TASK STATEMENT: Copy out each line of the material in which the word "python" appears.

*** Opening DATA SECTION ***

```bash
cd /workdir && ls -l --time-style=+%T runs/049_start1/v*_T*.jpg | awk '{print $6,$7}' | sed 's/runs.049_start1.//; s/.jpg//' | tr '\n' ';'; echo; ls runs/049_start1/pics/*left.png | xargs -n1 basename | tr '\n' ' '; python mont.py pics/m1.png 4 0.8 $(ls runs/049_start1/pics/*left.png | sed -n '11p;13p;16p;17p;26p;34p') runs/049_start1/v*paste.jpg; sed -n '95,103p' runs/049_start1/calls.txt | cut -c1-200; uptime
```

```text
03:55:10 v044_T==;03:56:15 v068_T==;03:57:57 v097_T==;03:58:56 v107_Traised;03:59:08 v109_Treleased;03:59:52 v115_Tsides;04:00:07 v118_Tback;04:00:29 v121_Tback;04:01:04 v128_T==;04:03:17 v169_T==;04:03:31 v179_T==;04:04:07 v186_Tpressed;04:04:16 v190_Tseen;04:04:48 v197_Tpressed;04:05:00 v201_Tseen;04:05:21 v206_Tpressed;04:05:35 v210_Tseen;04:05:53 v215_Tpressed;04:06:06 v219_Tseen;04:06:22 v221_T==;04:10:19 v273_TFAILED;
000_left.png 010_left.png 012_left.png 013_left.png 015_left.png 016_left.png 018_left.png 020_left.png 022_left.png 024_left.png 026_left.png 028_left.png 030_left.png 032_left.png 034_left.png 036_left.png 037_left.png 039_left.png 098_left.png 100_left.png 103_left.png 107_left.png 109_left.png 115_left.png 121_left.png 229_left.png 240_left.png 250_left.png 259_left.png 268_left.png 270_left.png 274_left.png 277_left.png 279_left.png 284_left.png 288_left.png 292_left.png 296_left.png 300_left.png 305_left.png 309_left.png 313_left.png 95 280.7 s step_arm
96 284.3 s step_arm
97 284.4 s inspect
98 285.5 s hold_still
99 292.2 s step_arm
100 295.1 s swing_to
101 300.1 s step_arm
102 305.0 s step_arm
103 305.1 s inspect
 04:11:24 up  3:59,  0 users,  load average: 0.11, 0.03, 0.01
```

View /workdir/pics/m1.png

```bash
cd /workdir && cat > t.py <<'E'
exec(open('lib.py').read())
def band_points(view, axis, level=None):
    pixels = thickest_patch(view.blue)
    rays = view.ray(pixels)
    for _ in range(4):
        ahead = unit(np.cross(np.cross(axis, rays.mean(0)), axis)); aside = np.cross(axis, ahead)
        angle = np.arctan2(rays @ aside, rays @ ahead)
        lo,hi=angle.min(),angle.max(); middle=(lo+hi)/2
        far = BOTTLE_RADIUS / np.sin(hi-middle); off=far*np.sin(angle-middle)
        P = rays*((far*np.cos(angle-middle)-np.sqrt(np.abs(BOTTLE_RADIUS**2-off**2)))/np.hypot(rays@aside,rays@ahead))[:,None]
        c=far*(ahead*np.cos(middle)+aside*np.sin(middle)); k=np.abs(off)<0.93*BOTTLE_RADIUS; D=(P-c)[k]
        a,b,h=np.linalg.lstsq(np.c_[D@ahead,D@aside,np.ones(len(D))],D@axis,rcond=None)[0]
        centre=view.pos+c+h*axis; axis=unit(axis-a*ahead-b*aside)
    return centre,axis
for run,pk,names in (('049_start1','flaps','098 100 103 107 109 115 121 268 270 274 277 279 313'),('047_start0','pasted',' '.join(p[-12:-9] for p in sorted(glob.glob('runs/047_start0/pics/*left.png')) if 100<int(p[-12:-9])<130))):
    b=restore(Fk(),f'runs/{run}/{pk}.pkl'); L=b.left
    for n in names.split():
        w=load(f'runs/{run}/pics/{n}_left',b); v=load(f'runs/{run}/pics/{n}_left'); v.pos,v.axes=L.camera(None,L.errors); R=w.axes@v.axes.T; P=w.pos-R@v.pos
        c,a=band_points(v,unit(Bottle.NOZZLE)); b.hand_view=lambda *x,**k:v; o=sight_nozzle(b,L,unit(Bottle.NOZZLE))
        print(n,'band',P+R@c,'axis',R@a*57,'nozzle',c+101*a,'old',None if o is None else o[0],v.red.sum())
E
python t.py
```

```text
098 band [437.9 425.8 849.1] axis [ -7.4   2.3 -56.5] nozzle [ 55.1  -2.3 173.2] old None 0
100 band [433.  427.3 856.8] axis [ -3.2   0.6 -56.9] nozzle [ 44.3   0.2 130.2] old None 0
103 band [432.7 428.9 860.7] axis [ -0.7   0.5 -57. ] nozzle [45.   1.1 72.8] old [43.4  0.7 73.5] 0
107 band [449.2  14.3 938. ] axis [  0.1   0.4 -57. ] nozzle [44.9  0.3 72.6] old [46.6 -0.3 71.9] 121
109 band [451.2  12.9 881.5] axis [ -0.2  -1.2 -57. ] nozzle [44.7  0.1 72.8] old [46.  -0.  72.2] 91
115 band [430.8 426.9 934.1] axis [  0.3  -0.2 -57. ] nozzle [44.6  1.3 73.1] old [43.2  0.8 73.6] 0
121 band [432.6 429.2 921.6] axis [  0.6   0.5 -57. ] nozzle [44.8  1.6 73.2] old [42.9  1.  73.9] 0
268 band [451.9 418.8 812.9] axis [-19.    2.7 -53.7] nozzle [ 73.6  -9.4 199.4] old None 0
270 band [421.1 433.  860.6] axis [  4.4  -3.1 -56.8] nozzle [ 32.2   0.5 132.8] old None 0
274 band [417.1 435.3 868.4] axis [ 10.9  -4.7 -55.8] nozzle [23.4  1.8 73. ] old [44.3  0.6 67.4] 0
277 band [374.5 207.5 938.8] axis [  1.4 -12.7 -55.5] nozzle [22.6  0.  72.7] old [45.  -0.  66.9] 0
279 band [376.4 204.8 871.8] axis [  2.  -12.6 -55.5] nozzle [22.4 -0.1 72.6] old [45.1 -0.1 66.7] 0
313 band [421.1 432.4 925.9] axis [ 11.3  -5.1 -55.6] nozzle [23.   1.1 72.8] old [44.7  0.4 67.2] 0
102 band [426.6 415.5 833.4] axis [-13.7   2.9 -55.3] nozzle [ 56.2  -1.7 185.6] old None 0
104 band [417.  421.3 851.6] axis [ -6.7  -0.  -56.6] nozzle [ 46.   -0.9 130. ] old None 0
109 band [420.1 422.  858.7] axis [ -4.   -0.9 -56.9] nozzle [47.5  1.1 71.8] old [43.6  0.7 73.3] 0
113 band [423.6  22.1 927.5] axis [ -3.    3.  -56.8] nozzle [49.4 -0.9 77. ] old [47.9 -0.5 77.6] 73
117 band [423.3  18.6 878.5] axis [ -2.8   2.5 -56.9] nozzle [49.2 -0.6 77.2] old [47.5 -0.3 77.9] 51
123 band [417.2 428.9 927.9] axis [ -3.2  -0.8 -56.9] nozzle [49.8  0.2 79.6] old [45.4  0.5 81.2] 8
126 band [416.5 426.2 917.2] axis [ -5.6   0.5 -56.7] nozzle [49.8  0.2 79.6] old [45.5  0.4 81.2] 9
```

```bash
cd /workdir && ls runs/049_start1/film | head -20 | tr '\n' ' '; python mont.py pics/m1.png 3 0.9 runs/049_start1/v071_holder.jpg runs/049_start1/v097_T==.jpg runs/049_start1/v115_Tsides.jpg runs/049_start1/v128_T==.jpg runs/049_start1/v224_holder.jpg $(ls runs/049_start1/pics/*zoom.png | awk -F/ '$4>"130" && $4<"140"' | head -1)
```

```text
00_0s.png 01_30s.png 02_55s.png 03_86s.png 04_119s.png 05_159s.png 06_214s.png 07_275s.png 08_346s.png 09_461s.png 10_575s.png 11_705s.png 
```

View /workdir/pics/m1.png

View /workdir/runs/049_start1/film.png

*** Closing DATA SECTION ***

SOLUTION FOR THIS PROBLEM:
cd /workdir && ls -l --time-style=+%T runs/049_start1/v*_T*.jpg | awk '{print $6,$7}' | sed 's/runs.049_start1.//; s/.jpg//' | tr '\n' ';'; echo; ls runs/049_start1/pics/*left.png | xargs -n1 basename | tr '\n' ' '; python mont.py pics/m1.png 4 0.8 $(ls runs/049_start1/pics/*left.png | sed -n '11p;13p;16p;17p;26p;34p') runs/049_start1/v*paste.jpg; sed -n '95,103p' runs/049_start1/calls.txt | cut -c1-200; uptime
python t.py
cd /workdir && ls runs/049_start1/film | head -20 | tr '\n' ' '; python mont.py pics/m1.png 3 0.9 runs/049_start1/v071_holder.jpg runs/049_start1/v097_T==.jpg runs/049_start1/v115_Tsides.jpg runs/049_start1/v128_T==.jpg runs/049_start1/v224_holder.jpg $(ls runs/049_start1/pics/*zoom.png | awk -F/ '$4>"130" && $4<"140"' | head -1)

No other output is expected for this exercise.